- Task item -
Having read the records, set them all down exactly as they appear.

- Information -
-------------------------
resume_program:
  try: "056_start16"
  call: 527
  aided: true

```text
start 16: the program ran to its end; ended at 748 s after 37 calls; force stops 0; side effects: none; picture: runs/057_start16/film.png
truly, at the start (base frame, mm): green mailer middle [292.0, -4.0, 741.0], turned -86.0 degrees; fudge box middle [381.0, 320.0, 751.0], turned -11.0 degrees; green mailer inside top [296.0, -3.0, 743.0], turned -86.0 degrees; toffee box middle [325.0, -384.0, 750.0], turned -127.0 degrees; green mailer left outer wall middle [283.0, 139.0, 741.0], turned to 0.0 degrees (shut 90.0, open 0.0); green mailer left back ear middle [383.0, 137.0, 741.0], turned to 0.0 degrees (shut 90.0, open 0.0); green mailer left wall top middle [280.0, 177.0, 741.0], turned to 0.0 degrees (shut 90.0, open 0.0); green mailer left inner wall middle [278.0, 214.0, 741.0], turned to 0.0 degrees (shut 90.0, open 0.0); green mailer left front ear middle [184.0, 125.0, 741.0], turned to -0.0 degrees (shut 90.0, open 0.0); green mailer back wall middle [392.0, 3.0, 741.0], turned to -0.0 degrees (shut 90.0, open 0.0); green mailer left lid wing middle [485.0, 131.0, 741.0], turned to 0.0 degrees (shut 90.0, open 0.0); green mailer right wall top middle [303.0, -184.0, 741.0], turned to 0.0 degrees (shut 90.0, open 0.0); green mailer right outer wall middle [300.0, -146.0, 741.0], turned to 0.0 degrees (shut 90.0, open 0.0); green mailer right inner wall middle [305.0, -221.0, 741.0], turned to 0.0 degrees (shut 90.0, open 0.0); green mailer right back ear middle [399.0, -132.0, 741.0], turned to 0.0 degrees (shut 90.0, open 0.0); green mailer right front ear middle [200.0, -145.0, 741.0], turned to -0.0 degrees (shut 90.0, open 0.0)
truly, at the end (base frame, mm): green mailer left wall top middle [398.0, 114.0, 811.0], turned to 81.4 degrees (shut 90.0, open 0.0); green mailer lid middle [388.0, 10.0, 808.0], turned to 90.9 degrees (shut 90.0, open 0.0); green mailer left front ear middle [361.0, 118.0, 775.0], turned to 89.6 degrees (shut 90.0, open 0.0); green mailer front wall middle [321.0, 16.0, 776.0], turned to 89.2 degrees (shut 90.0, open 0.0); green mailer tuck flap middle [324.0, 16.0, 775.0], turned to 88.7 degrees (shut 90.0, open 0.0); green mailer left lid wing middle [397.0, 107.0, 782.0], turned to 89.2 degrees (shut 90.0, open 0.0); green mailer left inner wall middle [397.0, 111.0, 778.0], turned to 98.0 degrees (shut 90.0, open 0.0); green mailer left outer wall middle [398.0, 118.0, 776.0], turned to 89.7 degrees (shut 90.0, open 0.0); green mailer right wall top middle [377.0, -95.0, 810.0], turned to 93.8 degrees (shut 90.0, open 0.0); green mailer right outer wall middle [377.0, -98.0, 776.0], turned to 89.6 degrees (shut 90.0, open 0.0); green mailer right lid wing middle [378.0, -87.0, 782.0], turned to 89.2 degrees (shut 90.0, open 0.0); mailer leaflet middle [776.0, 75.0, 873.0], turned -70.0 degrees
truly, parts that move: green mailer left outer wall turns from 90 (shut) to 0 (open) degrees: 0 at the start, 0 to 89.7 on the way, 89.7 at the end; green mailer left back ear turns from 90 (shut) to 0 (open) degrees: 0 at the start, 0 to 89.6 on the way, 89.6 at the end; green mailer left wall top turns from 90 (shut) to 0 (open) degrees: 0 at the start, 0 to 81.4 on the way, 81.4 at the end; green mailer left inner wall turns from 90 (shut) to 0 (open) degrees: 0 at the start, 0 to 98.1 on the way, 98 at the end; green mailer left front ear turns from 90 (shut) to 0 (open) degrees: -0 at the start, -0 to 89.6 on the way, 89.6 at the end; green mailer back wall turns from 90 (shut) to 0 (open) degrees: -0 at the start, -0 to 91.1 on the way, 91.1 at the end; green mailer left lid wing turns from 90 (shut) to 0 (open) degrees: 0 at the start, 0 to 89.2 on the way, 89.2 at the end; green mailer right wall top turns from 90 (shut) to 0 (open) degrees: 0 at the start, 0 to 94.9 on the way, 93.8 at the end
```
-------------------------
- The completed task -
resume_program:
  try: "056_start16"
  call: 527
  aided: true

```text
start 16: the program ran to its end; ended at 748 s after 37 calls; force stops 0; side effects: none; picture: runs/057_start16/film.png
truly, at the start (base frame, mm): green mailer middle [292.0, -4.0, 741.0], turned -86.0 degrees; fudge box middle [381.0, 320.0, 751.0], turned -11.0 degrees; green mailer inside top [296.0, -3.0, 743.0], turned -86.0 degrees; toffee box middle [325.0, -384.0, 750.0], turned -127.0 degrees; green mailer left outer wall middle [283.0, 139.0, 741.0], turned to 0.0 degrees (shut 90.0, open 0.0); green mailer left back ear middle [383.0, 137.0, 741.0], turned to 0.0 degrees (shut 90.0, open 0.0); green mailer left wall top middle [280.0, 177.0, 741.0], turned to 0.0 degrees (shut 90.0, open 0.0); green mailer left inner wall middle [278.0, 214.0, 741.0], turned to 0.0 degrees (shut 90.0, open 0.0); green mailer left front ear middle [184.0, 125.0, 741.0], turned to -0.0 degrees (shut 90.0, open 0.0); green mailer back wall middle [392.0, 3.0, 741.0], turned to -0.0 degrees (shut 90.0, open 0.0); green mailer left lid wing middle [485.0, 131.0, 741.0], turned to 0.0 degrees (shut 90.0, open 0.0); green mailer right wall top middle [303.0, -184.0, 741.0], turned to 0.0 degrees (shut 90.0, open 0.0); green mailer right outer wall middle [300.0, -146.0, 741.0], turned to 0.0 degrees (shut 90.0, open 0.0); green mailer right inner wall middle [305.0, -221.0, 741.0], turned to 0.0 degrees (shut 90.0, open 0.0); green mailer right back ear middle [399.0, -132.0, 741.0], turned to 0.0 degrees (shut 90.0, open 0.0); green mailer right front ear middle [200.0, -145.0, 741.0], turned to -0.0 degrees (shut 90.0, open 0.0)
truly, at the end (base frame, mm): green mailer left wall top middle [398.0, 114.0, 811.0], turned to 81.4 degrees (shut 90.0, open 0.0); green mailer lid middle [388.0, 10.0, 808.0], turned to 90.9 degrees (shut 90.0, open 0.0); green mailer left front ear middle [361.0, 118.0, 775.0], turned to 89.6 degrees (shut 90.0, open 0.0); green mailer front wall middle [321.0, 16.0, 776.0], turned to 89.2 degrees (shut 90.0, open 0.0); green mailer tuck flap middle [324.0, 16.0, 775.0], turned to 88.7 degrees (shut 90.0, open 0.0); green mailer left lid wing middle [397.0, 107.0, 782.0], turned to 89.2 degrees (shut 90.0, open 0.0); green mailer left inner wall middle [397.0, 111.0, 778.0], turned to 98.0 degrees (shut 90.0, open 0.0); green mailer left outer wall middle [398.0, 118.0, 776.0], turned to 89.7 degrees (shut 90.0, open 0.0); green mailer right wall top middle [377.0, -95.0, 810.0], turned to 93.8 degrees (shut 90.0, open 0.0); green mailer right outer wall middle [377.0, -98.0, 776.0], turned to 89.6 degrees (shut 90.0, open 0.0); green mailer right lid wing middle [378.0, -87.0, 782.0], turned to 89.2 degrees (shut 90.0, open 0.0); mailer leaflet middle [776.0, 75.0, 873.0], turned -70.0 degrees
truly, parts that move: green mailer left outer wall turns from 90 (shut) to 0 (open) degrees: 0 at the start, 0 to 89.7 on the way, 89.7 at the end; green mailer left back ear turns from 90 (shut) to 0 (open) degrees: 0 at the start, 0 to 89.6 on the way, 89.6 at the end; green mailer left wall top turns from 90 (shut) to 0 (open) degrees: 0 at the start, 0 to 81.4 on the way, 81.4 at the end; green mailer left inner wall turns from 90 (shut) to 0 (open) degrees: 0 at the start, 0 to 98.1 on the way, 98 at the end; green mailer left front ear turns from 90 (shut) to 0 (open) degrees: -0 at the start, -0 to 89.6 on the way, 89.6 at the end; green mailer back wall turns from 90 (shut) to 0 (open) degrees: -0 at the start, -0 to 91.1 on the way, 91.1 at the end; green mailer left lid wing turns from 90 (shut) to 0 (open) degrees: 0 at the start, 0 to 89.2 on the way, 89.2 at the end; green mailer right wall top turns from 90 (shut) to 0 (open) degrees: 0 at the start, 0 to 94.9 on the way, 93.8 at the end
```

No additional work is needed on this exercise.